The Amesbury Archer’s grave will also be missing any significant and beautiful items made of wood, textiles and leather that will have decomposed completely, just like the Queen Elizabeth’s Wand of Office - charged with symbolism - will eventually vanish without trace. At a minimum the Archer is likely to have had a bow with him, perhaps also snapped in half and laid on the body.5
What does it all mean?
So he was a member of the copper age super rich in Britain 4,000 years ago. Alice Roberts then does a great job of explaining what all of these objects mean for this period of prehistory - and what his skeleton reveals about the man.

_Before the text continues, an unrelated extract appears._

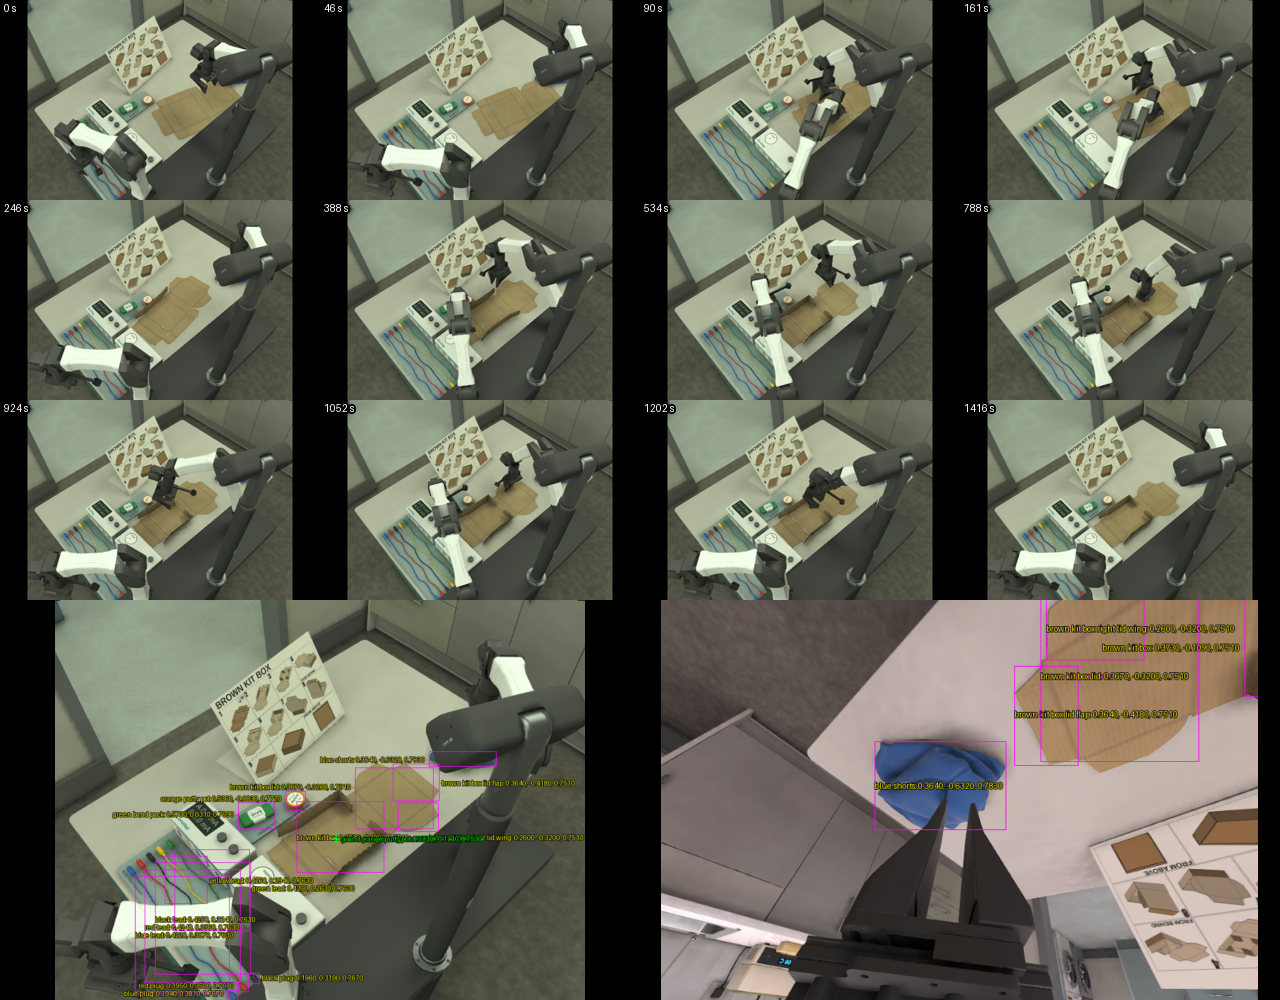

We can see metal beginning to be used by some people in the gold and copper items - although worked flint still seems to be the more practical cutting tool. We can evidence of sophisticated hunting weaponry with new barbed arrowhead designs. And we can see the evidence of long distance travel and migration in the bones of the man himself, in particular his teeth...
Dental records
Our teeth are incredibly durable - we only get one adult set so they need to be. And they are coated with a layer of super hard enamel when the teeth develop. This enamel letter is not replaced during your lifetime, we need to look after it! This also means that the chemical signatures of the food and water you consume when your teeth are forming is detectable in your teeth for as long as your teeth survive.
Because the chemical signatures in food and water are different in different locations, archaeologists can make informed guesses about whether the skeletons that they find grew up locally or not - by analysing their teeth enamel.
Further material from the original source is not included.